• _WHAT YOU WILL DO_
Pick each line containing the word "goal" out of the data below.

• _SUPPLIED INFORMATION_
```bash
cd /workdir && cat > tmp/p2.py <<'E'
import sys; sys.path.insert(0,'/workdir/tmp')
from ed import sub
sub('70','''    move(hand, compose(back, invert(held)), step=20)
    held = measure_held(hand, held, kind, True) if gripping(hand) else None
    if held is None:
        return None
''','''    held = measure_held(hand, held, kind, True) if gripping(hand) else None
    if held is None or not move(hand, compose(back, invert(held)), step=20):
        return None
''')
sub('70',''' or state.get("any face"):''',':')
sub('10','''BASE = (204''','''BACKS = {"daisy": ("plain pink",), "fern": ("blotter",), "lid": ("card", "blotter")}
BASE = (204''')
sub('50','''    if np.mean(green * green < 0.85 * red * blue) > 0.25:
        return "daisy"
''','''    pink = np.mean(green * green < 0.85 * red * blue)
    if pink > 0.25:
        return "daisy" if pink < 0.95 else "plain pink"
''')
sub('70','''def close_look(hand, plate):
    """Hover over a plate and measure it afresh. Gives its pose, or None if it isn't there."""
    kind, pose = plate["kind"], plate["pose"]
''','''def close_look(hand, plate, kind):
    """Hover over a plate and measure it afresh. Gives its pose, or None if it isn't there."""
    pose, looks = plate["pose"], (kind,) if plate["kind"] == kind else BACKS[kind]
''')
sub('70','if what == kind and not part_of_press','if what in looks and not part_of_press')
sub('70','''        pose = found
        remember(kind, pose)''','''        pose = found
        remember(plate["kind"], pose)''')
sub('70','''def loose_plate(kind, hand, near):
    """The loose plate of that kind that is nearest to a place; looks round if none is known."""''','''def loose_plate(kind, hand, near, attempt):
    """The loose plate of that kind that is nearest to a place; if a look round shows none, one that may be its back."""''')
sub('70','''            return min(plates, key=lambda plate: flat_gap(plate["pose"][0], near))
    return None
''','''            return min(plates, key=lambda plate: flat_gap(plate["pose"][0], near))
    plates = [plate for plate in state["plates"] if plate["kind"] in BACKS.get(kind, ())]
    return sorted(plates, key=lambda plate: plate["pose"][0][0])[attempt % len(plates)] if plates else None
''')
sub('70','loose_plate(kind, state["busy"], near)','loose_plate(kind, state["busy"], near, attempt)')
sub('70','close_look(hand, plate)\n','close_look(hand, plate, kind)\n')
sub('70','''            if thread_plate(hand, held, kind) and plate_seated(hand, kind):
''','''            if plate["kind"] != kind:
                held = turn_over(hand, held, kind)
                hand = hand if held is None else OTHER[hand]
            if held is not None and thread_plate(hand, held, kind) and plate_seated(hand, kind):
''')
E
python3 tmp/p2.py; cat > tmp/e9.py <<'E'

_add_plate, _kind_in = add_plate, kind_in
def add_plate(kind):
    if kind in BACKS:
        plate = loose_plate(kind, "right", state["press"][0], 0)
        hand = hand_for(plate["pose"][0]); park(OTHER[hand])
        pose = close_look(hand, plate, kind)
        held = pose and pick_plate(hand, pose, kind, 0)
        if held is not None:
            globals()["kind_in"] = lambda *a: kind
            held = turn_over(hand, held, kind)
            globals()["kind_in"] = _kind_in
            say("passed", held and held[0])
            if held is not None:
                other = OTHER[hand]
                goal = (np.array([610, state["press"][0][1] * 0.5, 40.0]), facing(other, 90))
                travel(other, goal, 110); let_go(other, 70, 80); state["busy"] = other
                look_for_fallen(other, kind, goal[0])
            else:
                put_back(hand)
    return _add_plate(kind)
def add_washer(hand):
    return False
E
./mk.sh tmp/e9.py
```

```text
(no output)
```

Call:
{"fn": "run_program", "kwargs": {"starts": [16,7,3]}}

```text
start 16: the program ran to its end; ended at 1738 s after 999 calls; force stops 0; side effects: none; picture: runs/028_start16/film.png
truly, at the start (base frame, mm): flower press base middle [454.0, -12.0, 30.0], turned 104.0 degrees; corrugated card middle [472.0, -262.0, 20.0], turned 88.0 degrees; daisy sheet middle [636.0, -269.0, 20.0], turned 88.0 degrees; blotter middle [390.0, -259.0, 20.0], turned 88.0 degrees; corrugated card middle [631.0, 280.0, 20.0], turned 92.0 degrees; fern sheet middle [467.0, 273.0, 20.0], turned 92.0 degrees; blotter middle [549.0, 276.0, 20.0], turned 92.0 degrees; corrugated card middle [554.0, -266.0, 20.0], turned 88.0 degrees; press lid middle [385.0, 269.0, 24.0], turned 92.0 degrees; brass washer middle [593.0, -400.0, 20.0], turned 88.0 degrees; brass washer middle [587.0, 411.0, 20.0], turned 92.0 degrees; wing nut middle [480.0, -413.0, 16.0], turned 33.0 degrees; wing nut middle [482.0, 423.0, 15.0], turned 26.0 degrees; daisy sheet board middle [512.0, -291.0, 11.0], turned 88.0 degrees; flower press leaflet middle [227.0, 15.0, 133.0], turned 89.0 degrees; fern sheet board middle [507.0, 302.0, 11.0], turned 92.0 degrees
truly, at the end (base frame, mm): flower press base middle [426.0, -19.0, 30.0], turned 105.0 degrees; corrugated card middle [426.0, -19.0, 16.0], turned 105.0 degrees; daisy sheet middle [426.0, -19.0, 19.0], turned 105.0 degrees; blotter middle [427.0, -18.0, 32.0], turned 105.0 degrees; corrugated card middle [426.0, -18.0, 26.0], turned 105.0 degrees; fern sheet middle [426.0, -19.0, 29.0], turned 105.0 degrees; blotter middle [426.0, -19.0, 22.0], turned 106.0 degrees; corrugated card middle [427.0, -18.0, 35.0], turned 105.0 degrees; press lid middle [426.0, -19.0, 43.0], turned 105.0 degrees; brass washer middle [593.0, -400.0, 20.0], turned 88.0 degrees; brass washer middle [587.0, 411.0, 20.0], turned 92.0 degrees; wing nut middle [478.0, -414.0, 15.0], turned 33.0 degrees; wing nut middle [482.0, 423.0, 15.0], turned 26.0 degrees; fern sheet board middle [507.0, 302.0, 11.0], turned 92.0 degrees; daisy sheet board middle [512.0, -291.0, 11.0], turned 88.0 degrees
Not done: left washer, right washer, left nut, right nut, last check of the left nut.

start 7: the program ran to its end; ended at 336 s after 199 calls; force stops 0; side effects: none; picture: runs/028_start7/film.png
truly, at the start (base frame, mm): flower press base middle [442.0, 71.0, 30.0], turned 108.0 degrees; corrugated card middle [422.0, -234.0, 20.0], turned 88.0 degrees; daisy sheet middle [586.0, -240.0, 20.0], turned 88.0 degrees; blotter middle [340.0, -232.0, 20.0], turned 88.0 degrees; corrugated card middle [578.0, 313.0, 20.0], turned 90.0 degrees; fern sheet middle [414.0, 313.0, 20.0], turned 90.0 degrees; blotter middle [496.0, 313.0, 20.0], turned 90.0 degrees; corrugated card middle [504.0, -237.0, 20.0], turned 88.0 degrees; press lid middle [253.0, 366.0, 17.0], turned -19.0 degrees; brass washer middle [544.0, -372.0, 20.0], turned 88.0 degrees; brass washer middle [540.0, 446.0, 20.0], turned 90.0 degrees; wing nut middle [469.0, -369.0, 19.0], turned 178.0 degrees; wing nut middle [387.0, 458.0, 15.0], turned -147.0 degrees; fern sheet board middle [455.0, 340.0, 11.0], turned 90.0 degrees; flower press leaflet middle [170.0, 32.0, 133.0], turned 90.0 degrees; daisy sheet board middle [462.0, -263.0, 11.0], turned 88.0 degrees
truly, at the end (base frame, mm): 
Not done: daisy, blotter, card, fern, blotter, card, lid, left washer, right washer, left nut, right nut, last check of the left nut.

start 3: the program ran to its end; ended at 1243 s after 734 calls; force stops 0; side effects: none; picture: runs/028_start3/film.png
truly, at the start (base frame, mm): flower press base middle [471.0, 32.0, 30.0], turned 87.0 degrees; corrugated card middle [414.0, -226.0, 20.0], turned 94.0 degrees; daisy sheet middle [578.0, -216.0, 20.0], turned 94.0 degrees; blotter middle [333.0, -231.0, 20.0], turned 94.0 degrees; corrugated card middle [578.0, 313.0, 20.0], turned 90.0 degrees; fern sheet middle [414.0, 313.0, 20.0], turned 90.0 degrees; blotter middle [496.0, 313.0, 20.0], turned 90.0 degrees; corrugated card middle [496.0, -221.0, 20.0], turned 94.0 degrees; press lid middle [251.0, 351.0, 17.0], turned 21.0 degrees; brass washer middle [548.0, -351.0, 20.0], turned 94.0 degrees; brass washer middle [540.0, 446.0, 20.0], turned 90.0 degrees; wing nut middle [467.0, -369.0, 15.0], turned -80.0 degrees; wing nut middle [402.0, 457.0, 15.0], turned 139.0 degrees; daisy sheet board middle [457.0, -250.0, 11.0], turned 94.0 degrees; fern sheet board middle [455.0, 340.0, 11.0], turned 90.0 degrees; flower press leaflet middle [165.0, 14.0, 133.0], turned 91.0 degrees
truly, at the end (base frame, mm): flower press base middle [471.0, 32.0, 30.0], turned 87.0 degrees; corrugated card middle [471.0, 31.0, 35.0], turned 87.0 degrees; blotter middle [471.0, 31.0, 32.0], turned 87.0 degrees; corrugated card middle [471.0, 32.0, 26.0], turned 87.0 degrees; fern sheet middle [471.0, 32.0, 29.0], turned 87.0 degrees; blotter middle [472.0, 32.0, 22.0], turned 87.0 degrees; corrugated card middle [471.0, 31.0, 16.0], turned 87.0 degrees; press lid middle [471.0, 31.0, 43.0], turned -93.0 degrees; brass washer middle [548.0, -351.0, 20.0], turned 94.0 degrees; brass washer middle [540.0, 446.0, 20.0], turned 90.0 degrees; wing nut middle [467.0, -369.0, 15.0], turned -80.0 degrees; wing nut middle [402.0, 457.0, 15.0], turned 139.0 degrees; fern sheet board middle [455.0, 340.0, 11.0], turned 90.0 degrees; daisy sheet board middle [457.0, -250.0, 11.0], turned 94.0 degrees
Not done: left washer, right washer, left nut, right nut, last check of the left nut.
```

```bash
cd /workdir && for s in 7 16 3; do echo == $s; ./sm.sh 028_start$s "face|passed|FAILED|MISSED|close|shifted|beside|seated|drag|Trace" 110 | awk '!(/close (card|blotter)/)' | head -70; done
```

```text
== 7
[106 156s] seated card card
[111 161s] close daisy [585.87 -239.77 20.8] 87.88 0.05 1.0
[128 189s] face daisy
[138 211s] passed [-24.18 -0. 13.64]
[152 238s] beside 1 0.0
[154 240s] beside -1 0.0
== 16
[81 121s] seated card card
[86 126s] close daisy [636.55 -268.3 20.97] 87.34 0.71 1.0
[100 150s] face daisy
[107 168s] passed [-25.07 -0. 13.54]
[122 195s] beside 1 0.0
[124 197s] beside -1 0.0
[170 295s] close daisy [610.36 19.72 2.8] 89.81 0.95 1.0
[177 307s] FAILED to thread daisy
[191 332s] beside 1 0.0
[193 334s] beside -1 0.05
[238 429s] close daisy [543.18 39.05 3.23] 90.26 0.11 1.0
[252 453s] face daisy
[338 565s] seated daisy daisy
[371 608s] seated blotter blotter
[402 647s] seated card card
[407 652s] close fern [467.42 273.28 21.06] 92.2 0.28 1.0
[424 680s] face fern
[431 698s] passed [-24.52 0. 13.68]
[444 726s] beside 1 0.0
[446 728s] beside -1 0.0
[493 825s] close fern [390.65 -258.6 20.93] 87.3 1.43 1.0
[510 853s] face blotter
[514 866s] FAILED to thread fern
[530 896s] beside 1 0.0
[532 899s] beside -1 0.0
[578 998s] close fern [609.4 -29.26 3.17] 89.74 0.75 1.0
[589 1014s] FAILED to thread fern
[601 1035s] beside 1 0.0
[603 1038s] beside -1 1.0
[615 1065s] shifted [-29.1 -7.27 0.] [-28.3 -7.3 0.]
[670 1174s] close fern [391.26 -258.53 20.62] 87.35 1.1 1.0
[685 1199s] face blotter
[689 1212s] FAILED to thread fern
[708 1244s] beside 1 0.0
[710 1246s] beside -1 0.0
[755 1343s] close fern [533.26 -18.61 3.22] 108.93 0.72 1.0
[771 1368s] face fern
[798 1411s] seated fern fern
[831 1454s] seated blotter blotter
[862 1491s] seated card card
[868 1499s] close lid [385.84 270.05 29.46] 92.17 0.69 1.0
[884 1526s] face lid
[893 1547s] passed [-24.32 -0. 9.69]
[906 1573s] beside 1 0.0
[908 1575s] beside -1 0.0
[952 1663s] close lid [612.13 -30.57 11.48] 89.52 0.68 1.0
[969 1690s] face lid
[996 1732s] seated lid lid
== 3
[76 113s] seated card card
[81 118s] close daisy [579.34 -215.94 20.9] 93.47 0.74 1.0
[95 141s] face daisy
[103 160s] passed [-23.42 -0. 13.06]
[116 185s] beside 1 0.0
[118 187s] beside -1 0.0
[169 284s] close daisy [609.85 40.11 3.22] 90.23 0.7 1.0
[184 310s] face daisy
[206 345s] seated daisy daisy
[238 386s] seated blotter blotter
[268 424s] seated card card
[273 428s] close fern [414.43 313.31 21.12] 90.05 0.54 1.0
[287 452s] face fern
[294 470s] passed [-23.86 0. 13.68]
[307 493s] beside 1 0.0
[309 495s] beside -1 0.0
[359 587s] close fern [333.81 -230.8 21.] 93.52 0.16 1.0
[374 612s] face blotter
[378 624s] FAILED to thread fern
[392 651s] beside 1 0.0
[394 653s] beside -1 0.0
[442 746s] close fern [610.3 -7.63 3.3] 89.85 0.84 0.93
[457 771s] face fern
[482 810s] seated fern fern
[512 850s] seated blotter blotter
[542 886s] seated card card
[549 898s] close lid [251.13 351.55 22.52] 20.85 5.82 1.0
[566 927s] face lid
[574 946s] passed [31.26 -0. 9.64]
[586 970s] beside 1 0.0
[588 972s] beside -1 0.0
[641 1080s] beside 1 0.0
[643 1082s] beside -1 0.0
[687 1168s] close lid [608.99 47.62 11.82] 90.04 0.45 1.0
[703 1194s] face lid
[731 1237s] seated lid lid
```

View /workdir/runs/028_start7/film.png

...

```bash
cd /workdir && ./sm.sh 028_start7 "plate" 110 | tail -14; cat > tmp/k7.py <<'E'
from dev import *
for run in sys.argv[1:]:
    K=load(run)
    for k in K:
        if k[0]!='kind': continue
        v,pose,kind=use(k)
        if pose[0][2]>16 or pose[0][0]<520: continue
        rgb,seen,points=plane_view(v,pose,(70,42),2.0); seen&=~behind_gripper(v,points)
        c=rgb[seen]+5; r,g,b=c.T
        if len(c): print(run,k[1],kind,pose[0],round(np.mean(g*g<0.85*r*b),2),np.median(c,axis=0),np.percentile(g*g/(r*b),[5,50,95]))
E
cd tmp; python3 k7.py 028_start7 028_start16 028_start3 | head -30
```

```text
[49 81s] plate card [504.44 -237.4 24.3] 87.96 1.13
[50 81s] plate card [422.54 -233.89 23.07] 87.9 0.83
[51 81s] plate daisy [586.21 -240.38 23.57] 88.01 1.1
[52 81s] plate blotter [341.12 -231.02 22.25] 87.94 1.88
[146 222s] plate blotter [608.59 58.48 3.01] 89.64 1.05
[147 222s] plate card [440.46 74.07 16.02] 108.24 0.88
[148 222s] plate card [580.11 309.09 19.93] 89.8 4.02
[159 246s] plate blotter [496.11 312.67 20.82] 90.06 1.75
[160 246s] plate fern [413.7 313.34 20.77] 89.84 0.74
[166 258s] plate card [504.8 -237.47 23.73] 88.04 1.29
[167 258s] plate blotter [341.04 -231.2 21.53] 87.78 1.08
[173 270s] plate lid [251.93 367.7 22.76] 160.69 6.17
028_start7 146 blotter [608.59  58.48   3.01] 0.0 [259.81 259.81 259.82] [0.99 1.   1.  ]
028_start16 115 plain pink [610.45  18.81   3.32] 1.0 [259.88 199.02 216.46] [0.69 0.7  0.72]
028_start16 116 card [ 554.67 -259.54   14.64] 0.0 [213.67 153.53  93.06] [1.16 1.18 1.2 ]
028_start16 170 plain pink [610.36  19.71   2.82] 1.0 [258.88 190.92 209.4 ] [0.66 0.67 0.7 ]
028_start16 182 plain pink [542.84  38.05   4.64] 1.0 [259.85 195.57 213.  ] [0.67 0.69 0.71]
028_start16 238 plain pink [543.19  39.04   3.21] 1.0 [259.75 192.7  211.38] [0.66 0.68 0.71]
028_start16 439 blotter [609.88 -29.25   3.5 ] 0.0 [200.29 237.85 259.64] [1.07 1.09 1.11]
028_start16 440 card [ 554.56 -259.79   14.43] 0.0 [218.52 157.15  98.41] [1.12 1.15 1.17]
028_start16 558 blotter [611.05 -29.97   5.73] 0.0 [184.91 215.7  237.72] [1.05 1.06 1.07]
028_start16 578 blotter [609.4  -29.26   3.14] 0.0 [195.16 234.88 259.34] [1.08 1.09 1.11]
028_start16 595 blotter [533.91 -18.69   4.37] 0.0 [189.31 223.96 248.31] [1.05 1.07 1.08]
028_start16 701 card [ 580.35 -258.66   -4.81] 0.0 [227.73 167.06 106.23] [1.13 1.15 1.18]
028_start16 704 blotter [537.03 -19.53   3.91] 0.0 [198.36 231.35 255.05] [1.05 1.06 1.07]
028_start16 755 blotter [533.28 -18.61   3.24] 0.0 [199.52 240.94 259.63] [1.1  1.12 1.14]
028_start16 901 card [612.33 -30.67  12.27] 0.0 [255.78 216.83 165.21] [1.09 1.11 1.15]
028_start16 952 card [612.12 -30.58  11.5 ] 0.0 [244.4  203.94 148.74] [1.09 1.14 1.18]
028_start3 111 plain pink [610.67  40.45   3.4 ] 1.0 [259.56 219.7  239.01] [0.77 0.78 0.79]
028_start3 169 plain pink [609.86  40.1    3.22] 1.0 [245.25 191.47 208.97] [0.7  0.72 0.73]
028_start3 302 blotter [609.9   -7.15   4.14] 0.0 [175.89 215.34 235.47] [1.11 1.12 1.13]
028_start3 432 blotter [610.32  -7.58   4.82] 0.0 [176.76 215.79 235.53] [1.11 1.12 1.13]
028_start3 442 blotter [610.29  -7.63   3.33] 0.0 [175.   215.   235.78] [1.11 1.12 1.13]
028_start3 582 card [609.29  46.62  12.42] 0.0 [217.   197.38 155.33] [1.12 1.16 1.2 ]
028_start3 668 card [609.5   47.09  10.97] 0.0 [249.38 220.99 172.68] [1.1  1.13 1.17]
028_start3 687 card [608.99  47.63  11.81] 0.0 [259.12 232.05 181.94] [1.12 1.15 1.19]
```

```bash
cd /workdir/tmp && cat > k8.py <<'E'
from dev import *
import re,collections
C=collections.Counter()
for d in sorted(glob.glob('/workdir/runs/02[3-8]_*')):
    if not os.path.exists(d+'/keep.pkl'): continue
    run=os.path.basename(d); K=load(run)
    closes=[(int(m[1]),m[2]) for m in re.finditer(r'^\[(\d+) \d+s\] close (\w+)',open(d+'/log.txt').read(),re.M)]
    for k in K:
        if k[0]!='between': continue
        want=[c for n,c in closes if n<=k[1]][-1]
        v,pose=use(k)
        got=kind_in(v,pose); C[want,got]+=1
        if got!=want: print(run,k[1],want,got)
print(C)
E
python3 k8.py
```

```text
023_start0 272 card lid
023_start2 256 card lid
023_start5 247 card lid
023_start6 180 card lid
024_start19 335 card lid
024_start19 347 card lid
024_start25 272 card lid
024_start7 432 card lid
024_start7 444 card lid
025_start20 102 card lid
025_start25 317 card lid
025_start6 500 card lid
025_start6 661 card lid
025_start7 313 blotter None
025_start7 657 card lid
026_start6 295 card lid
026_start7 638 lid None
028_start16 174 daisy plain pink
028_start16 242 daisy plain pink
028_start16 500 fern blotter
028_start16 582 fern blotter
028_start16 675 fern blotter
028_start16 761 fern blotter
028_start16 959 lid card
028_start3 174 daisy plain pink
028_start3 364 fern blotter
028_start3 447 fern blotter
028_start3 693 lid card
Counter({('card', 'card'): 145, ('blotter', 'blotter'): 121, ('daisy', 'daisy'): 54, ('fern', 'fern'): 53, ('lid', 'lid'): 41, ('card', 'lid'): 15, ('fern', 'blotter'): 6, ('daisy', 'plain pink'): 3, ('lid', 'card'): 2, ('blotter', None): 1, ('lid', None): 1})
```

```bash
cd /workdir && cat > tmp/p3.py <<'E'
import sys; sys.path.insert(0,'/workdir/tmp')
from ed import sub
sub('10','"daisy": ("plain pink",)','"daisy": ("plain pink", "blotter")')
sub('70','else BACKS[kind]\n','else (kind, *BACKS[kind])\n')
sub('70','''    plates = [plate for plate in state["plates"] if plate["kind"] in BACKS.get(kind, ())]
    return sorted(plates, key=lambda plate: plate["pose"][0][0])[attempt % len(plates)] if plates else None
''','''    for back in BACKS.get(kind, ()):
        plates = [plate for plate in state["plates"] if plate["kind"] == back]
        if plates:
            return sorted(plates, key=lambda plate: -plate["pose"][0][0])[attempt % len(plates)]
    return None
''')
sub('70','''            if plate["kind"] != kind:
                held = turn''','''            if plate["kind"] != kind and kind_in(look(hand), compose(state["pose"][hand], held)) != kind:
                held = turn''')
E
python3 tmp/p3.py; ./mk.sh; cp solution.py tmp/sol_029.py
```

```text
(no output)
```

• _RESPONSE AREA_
                goal = (np.array([610, state["press"][0][1] * 0.5, 40.0]), facing(other, 90))
                travel(other, goal, 110); let_go(other, 70, 80); state["busy"] = other
                look_for_fallen(other, kind, goal[0])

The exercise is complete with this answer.